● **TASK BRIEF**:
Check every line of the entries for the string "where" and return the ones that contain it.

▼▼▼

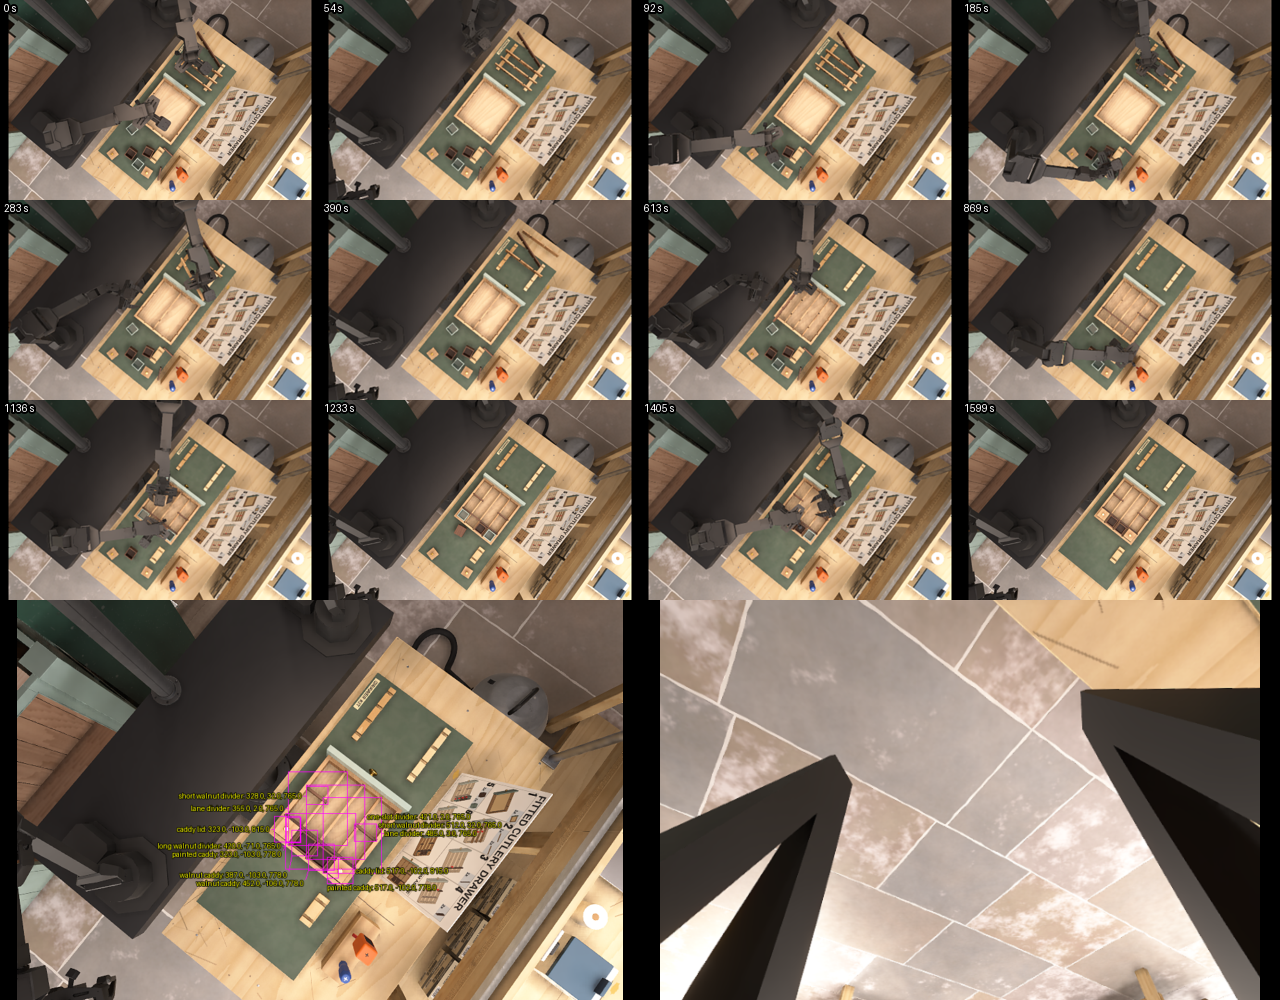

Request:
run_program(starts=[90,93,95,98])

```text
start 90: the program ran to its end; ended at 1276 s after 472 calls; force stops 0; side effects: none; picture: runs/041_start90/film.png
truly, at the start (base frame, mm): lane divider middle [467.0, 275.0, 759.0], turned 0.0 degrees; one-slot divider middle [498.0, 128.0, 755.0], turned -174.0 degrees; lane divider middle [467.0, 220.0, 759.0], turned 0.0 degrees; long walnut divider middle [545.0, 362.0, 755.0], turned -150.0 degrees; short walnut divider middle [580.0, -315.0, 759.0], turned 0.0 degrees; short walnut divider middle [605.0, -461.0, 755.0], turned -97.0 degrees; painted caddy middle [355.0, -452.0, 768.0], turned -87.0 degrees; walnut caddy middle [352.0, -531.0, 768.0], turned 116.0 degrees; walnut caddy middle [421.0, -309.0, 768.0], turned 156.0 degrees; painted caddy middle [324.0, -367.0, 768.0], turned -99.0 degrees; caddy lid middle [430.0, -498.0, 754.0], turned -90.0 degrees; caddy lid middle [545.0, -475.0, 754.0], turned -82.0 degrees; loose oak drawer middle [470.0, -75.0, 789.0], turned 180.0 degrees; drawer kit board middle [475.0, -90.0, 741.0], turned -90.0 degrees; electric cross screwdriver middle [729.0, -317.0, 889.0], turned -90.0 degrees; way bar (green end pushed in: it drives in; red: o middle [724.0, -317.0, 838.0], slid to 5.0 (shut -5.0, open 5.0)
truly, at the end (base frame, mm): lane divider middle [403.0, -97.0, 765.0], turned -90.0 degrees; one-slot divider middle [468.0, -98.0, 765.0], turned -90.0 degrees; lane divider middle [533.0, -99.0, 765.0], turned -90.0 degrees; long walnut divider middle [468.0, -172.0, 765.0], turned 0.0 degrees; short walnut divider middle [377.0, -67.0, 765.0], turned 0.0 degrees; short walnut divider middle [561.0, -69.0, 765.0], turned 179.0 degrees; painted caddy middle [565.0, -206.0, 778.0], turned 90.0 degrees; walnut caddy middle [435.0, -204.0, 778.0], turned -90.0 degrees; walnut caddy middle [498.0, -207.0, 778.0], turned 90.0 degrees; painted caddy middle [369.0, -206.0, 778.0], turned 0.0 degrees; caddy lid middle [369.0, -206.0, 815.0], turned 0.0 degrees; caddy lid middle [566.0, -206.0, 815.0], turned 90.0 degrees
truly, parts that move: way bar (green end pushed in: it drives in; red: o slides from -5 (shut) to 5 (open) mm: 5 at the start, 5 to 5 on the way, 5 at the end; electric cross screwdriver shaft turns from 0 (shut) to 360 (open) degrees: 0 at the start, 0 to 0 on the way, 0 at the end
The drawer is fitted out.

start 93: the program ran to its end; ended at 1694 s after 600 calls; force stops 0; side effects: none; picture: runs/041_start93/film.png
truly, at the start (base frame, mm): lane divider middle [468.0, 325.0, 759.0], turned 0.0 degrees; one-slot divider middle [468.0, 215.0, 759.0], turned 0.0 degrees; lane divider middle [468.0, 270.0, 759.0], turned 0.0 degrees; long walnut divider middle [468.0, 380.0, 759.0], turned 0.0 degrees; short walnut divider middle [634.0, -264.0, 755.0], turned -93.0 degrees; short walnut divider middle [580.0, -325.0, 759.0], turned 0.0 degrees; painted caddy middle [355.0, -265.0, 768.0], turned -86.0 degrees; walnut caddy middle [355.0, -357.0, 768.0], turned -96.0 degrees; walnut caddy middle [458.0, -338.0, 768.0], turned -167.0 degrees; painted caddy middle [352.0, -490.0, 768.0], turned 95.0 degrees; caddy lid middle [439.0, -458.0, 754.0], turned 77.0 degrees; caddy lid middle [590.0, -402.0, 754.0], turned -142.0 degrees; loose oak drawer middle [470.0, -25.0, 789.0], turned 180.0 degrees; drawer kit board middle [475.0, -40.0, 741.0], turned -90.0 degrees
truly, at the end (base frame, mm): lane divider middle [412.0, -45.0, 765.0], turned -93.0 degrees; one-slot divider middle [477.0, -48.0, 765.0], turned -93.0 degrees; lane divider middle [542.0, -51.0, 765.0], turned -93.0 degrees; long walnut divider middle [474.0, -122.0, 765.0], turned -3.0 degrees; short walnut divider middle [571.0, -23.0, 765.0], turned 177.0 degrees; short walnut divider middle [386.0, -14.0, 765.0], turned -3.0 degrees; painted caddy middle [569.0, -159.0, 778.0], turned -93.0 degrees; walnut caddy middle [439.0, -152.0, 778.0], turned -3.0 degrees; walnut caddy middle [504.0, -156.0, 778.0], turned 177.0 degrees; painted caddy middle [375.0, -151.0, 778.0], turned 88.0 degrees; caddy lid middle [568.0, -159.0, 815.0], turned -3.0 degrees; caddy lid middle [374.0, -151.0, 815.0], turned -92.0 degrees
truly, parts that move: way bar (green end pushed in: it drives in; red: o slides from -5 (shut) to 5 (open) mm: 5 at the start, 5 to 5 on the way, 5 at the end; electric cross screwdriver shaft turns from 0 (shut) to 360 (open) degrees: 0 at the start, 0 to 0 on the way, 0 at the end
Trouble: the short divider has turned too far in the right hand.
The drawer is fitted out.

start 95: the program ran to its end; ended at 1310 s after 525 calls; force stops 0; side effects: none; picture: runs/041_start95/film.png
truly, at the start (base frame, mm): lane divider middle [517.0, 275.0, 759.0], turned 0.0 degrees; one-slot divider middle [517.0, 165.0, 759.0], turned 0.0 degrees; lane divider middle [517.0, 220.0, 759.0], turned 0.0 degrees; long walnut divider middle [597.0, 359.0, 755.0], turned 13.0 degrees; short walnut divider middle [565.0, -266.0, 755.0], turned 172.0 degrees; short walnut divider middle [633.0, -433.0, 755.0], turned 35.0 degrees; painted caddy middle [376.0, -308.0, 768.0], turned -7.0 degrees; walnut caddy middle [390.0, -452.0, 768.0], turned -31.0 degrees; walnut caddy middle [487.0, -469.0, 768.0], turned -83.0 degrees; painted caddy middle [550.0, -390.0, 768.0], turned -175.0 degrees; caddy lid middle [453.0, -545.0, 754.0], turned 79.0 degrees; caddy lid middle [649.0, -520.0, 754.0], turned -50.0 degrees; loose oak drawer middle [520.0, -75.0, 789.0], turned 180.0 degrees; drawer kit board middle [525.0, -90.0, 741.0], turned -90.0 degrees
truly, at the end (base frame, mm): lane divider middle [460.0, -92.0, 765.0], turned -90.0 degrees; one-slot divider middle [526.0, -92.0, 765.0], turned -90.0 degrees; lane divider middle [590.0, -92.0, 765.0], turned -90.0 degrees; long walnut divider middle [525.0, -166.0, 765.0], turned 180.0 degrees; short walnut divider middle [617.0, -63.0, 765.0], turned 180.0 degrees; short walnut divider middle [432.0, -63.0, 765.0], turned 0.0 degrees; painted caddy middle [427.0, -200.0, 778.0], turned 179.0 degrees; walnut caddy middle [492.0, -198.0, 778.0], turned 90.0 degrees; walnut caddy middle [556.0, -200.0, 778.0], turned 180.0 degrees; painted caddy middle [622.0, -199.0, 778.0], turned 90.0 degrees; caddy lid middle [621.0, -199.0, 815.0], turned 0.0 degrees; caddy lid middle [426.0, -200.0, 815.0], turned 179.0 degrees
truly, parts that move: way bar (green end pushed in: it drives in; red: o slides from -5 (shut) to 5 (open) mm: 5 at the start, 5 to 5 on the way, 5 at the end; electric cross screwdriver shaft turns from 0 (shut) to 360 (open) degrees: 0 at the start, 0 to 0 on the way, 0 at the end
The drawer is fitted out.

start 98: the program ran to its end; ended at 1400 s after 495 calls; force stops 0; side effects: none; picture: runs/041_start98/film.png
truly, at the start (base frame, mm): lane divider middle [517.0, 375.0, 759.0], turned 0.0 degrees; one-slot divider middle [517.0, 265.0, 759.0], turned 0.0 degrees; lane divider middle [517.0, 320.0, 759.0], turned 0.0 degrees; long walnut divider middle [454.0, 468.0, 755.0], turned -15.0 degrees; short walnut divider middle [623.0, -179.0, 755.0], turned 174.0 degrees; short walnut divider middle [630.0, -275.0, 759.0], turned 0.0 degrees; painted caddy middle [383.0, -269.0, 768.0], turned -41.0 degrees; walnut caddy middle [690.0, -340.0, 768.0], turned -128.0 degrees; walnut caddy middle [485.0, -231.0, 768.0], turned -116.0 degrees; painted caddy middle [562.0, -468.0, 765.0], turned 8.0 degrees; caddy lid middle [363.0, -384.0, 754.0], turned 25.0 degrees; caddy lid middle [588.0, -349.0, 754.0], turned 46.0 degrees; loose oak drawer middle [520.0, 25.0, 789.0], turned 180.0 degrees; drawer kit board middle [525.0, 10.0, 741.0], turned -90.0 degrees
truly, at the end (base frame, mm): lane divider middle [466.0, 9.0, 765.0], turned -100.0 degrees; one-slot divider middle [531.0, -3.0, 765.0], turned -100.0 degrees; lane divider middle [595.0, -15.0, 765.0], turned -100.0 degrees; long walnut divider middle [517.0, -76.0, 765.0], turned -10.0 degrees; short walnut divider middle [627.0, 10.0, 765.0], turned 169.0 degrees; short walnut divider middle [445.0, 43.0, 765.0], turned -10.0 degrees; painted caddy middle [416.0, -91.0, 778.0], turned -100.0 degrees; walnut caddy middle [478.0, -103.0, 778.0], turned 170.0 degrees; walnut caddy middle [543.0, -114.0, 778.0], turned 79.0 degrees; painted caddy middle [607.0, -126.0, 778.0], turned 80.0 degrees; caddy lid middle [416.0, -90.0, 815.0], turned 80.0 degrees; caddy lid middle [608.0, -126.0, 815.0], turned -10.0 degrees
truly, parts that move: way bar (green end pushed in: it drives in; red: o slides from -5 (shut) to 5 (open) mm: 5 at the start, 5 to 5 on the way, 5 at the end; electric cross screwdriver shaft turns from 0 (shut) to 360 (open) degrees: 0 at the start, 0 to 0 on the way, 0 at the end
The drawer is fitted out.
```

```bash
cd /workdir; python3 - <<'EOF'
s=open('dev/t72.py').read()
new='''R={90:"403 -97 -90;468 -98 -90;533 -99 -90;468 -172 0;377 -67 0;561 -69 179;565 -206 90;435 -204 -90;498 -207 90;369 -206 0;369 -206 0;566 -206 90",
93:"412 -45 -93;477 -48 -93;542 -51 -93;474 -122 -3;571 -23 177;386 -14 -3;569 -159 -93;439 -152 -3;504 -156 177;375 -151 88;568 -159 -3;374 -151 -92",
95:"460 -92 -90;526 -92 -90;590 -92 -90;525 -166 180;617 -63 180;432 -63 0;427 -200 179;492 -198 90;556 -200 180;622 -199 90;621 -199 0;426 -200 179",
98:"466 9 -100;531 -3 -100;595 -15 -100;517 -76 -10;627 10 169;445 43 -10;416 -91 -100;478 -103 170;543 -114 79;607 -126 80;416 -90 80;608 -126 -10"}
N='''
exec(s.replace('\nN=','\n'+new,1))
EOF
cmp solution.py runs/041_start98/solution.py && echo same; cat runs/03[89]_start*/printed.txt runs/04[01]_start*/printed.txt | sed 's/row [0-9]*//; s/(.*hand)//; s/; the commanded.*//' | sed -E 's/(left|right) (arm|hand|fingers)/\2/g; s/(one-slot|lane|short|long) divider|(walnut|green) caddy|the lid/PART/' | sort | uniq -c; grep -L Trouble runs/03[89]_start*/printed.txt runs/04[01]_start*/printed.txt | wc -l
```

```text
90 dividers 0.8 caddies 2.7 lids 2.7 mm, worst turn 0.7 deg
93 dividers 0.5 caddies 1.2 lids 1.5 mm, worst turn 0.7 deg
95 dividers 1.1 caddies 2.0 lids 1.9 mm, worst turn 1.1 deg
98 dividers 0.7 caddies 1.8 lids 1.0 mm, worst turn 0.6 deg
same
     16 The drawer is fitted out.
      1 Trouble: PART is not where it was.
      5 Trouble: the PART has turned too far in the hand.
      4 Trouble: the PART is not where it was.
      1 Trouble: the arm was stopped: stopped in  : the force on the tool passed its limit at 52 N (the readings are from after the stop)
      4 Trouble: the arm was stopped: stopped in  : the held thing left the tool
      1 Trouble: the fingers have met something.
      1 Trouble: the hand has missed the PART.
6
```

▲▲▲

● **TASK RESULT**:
      1 Trouble: PART is not where it was.
      4 Trouble: the PART is not where it was.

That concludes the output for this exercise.